Изменить размер шрифта - +

– Хуже, – поправил Тюрин. – Дурак-шантажист. Вещи несовместимые. Одно из двух: или ты дурак, или шантажист.

– Все равно жалко. Жить бы ему и жить.

– Ну, не знаю, сколько бы он еще прожил. У шантажиста век короткий. Он не понял, в какую игру сунулся. Вспомни: ставка в этой игре – триста пятьдесят миллионов долларов! И нам в нее тоже соваться нельзя. Я не говорю, что опасно. Это бы ладно.

Главное – бесполезно. В деле Степанова тюменские менты будут стоять на своем намертво. Да хоть сам генпрокурор приедет.

Виновник драки арестован, дадут ему по двести шестой года три за злостное хулиганство. И мы никогда не узнаем, что там было на самом деле. А доказать, что Кольцов затеял аферу, мы не можем ничем. У нас нет ни единого факта, только догадки.

Согласен?

– Согласен.

– Ну, я рад, что ты все понимаешь. На капитана Сахно я дам наводку Саше Муравьеву, пусть копают. И на этом наши возможности исчерпаны. Но вот что я тебе, Володя, скажу: Бог не фраер. Он не фраер, Володя! Он долго терпит, но больно бьет.

Значит, договорились – в это дело не лезем.

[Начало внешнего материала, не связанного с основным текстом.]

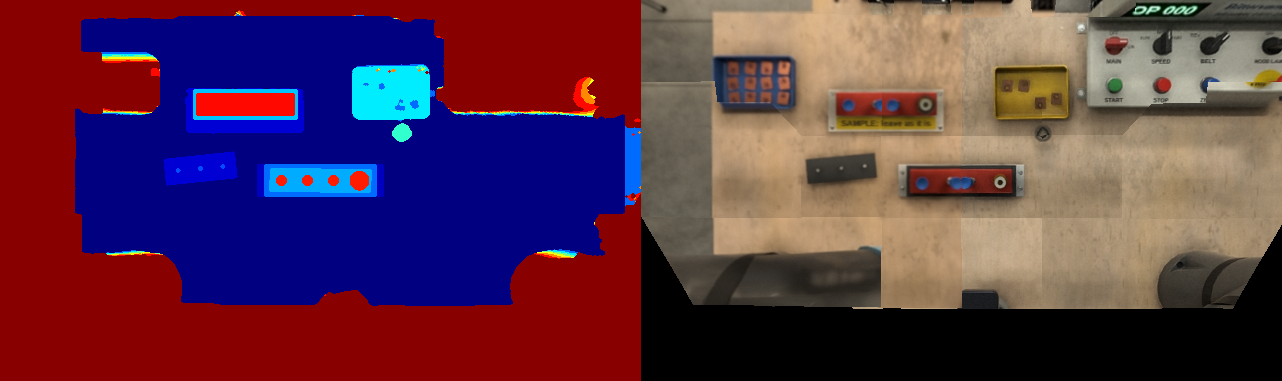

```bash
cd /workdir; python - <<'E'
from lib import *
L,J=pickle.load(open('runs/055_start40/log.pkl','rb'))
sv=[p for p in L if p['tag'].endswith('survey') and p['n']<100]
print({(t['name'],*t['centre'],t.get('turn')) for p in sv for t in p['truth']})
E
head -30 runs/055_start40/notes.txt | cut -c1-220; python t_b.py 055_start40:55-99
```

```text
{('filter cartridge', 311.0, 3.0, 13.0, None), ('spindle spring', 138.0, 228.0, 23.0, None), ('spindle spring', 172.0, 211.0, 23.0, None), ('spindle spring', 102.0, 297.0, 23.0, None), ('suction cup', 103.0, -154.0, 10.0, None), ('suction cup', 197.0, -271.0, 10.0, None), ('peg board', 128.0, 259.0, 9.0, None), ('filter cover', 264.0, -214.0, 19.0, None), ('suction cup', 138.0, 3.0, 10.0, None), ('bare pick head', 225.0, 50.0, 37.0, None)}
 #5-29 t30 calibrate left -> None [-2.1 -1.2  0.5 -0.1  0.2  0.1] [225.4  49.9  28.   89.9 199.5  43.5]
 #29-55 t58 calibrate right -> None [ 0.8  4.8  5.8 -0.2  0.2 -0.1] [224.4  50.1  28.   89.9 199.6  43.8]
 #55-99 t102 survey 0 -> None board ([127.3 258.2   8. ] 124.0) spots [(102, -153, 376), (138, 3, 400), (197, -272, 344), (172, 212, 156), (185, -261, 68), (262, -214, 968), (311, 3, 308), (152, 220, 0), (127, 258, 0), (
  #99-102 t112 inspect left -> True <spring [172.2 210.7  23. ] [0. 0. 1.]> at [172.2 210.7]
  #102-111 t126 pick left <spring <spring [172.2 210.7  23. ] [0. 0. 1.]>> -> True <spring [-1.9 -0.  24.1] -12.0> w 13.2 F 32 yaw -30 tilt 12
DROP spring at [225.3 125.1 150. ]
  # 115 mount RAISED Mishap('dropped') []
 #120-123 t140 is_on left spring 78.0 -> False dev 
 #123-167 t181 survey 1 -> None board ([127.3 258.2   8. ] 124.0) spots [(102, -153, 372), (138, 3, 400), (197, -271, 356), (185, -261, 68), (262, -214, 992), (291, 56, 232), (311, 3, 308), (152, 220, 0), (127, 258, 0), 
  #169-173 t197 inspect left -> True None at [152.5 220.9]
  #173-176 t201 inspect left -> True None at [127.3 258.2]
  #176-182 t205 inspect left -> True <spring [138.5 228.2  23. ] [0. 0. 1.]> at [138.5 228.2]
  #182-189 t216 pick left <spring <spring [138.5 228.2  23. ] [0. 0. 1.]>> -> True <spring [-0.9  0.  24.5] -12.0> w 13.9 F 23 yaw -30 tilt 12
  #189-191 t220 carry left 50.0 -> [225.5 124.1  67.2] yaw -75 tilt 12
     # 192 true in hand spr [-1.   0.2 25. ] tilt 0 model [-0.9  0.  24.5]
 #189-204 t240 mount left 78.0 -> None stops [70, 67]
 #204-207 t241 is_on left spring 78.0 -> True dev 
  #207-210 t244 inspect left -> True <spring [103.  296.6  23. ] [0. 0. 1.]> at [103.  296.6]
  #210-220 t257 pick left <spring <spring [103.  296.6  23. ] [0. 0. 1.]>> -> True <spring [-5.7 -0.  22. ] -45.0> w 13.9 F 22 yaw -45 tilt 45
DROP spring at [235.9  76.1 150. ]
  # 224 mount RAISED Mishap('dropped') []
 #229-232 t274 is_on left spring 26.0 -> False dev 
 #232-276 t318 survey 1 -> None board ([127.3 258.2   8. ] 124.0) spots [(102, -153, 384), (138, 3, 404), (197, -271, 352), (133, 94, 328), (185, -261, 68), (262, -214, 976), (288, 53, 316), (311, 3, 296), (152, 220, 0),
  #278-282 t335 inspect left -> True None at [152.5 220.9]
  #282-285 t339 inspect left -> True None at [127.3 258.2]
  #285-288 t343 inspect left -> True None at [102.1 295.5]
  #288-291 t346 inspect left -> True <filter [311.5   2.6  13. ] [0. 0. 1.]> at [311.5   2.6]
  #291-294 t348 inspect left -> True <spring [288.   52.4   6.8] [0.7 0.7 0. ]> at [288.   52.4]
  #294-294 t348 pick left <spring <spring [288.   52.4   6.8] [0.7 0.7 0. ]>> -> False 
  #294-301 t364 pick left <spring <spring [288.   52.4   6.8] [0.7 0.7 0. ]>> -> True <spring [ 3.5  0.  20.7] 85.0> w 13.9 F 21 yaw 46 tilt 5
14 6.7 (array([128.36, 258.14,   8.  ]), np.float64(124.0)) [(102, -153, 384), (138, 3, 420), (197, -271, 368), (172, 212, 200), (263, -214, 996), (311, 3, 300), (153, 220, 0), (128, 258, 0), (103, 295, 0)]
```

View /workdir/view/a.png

Договорились?

– Договорились.

– Железно?

– Железно.

– Вот и хорошо. Ладно, поеду с Сашей в «Арагви». Не хочешь присоединиться?

– Да нет, спасибо. У вас свои разговоры, я вам буду только мешать.

– Тогда езжай домой и выспись как следует, на тебе лица нет.

– Так я и сделаю, – пообещал Лозовский.

– Тогда до завтра?

– До завтра.

В тот же вечер, заехав на полчаса домой переодеться и взять деньги и документы, Лозовский вылетел в Нижневартовск.

 

Глава шестая

КОНЕЦ ОХОТЫ

 

 

I

 

Если бы Лозовского спросили, что его гонит в Нюду, он не смог бы ответить. Его тянуло в Нюду, как одинокого ночного пешехода тянет заглянуть в угрожающе темный переулок, чтобы убедиться, что там нет ничего угрожающего, кроме самой темноты, или наоборот – есть. Он знал, что должен появиться в поселке так, как появился в нем Коля Степанов, – никого не предупреждая, инкогнито. И если с ним ничего не случится, версия Регины и Тюрина так и останется ненаучной фантастикой, и за дальнейшим развитием событий можно будет спокойно наблюдать со стороны. Если же случится... О том, что может с ним случиться,

Лозовский старался не думать.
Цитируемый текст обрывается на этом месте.